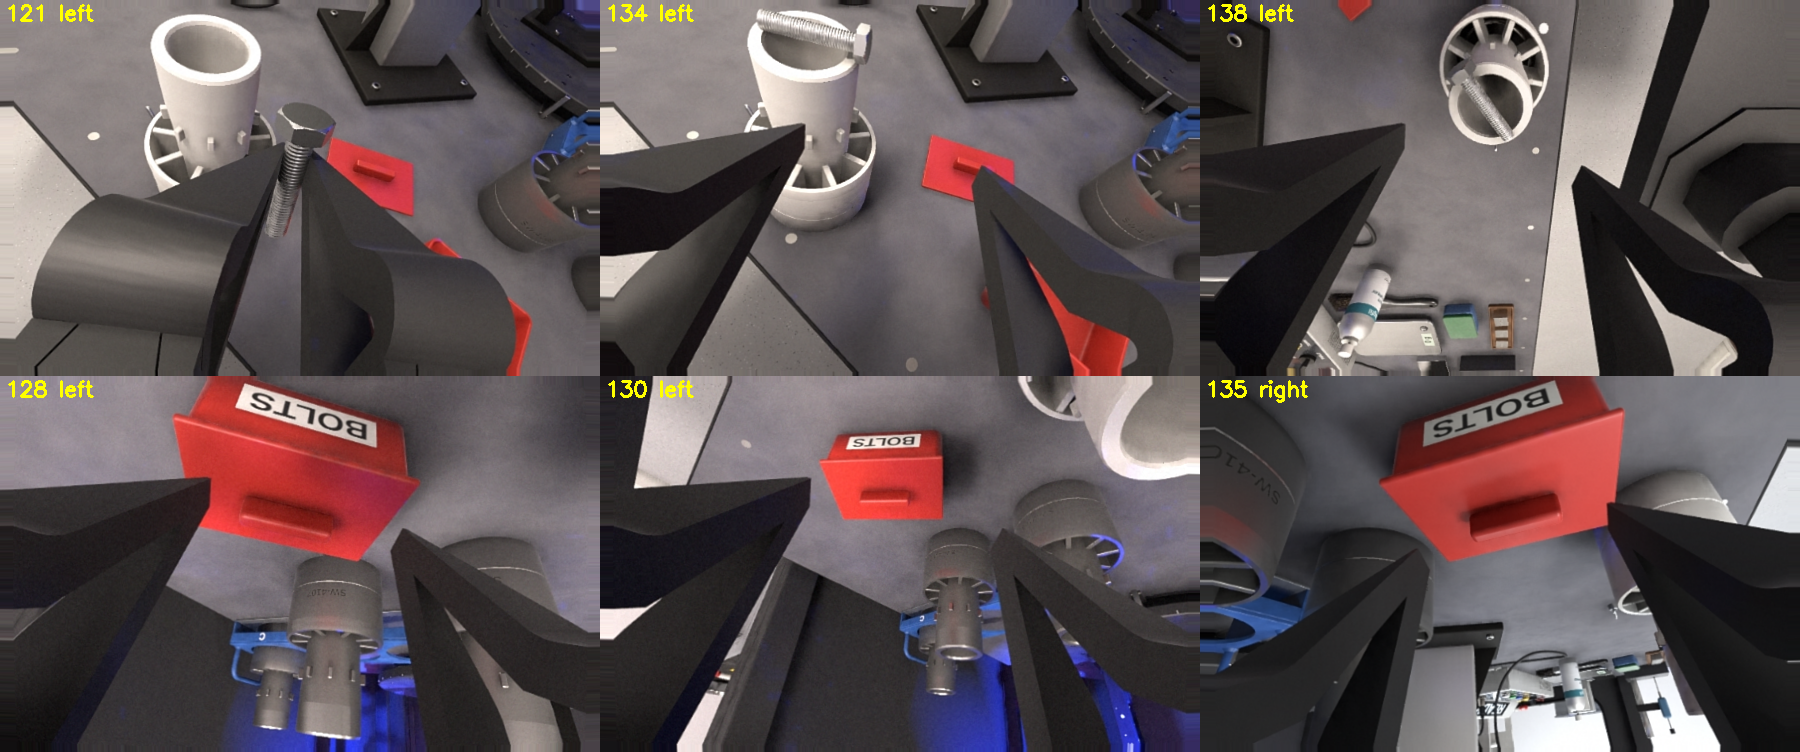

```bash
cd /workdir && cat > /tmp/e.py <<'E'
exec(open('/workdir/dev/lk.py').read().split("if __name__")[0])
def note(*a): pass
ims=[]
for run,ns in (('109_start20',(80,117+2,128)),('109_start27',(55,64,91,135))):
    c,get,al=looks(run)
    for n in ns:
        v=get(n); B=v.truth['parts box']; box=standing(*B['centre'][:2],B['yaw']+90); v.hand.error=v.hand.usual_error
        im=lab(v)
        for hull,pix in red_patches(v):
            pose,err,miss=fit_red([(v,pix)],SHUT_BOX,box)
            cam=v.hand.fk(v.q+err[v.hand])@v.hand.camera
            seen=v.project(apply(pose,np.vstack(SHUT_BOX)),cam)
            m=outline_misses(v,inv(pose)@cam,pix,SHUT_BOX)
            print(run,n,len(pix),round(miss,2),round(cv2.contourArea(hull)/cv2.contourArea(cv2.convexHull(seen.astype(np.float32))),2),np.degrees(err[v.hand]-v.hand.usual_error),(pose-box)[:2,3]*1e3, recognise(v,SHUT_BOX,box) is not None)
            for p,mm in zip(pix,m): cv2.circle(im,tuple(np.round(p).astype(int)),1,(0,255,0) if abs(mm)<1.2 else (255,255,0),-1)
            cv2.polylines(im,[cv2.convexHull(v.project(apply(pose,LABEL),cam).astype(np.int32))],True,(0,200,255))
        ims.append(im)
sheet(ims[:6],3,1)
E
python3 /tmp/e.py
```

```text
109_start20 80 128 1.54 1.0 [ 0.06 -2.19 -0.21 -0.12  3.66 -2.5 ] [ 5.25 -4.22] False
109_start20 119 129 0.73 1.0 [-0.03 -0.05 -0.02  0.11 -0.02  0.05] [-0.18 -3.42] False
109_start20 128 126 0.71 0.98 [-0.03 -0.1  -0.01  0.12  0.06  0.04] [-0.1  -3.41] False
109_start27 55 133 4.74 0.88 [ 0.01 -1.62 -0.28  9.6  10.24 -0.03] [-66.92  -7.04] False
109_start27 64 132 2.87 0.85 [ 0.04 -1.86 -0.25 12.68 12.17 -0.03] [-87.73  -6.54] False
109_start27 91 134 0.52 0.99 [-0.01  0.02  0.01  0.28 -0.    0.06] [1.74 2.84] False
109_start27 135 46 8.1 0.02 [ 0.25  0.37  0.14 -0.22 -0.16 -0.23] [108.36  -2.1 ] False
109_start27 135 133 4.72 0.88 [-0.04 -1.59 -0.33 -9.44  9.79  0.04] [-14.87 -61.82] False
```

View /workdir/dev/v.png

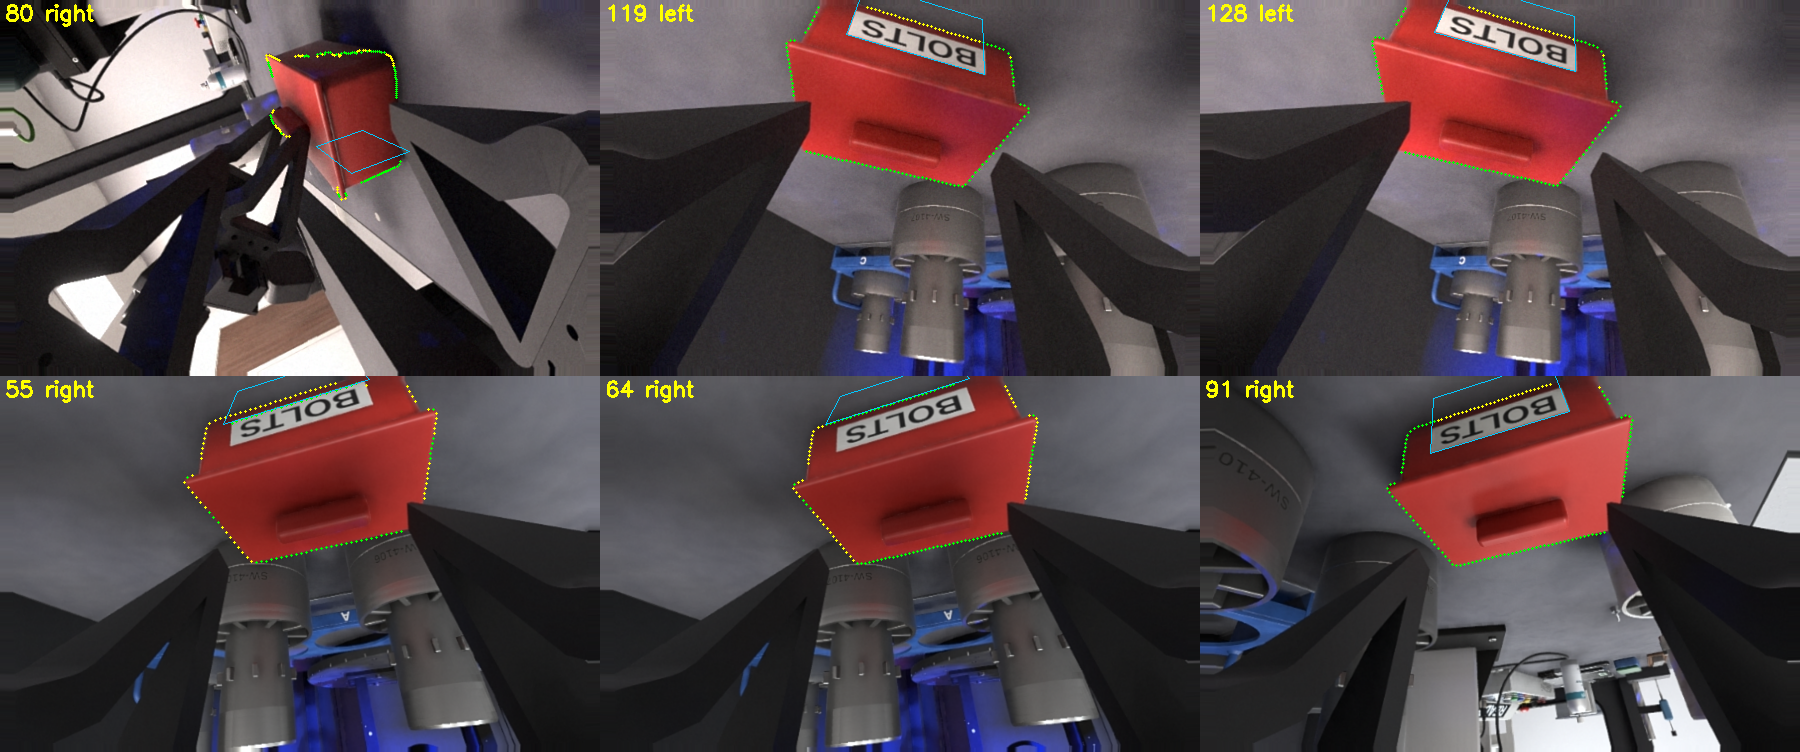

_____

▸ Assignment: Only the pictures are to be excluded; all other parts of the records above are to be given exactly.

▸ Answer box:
```bash
cd /workdir && cat > /tmp/e.py <<'E'
exec(open('/workdir/dev/lk.py').read().split("if __name__")[0])
def note(*a): pass
ims=[]
for run,ns in (('109_start20',(80,117+2,128)),('109_start27',(55,64,91,135))):
    c,get,al=looks(run)
    for n in ns:
        v=get(n); B=v.truth['parts box']; box=standing(*B['centre'][:2],B['yaw']+90); v.hand.error=v.hand.usual_error
        im=lab(v)
        for hull,pix in red_patches(v):
            pose,err,miss=fit_red([(v,pix)],SHUT_BOX,box)
            cam=v.hand.fk(v.q+err[v.hand])@v.hand.camera
            seen=v.project(apply(pose,np.vstack(SHUT_BOX)),cam)
            m=outline_misses(v,inv(pose)@cam,pix,SHUT_BOX)
            print(run,n,len(pix),round(miss,2),round(cv2.contourArea(hull)/cv2.contourArea(cv2.convexHull(seen.astype(np.float32))),2),np.degrees(err[v.hand]-v.hand.usual_error),(pose-box)[:2,3]*1e3, recognise(v,SHUT_BOX,box) is not None)
            for p,mm in zip(pix,m): cv2.circle(im,tuple(np.round(p).astype(int)),1,(0,255,0) if abs(mm)<1.2 else (255,255,0),-1)
            cv2.polylines(im,[cv2.convexHull(v.project(apply(pose,LABEL),cam).astype(np.int32))],True,(0,200,255))
        ims.append(im)
sheet(ims[:6],3,1)
E
python3 /tmp/e.py
```

```text
109_start20 80 128 1.54 1.0 [ 0.06 -2.19 -0.21 -0.12  3.66 -2.5 ] [ 5.25 -4.22] False
109_start20 119 129 0.73 1.0 [-0.03 -0.05 -0.02  0.11 -0.02  0.05] [-0.18 -3.42] False
109_start20 128 126 0.71 0.98 [-0.03 -0.1  -0.01  0.12  0.06  0.04] [-0.1  -3.41] False
109_start27 55 133 4.74 0.88 [ 0.01 -1.62 -0.28  9.6  10.24 -0.03] [-66.92  -7.04] False
109_start27 64 132 2.87 0.85 [ 0.04 -1.86 -0.25 12.68 12.17 -0.03] [-87.73  -6.54] False
109_start27 91 134 0.52 0.99 [-0.01  0.02  0.01  0.28 -0.    0.06] [1.74 2.84] False
109_start27 135 46 8.1 0.02 [ 0.25  0.37  0.14 -0.22 -0.16 -0.23] [108.36  -2.1 ] False
109_start27 135 133 4.72 0.88 [-0.04 -1.59 -0.33 -9.44  9.79  0.04] [-14.87 -61.82] False
```

View /workdir/dev/v.png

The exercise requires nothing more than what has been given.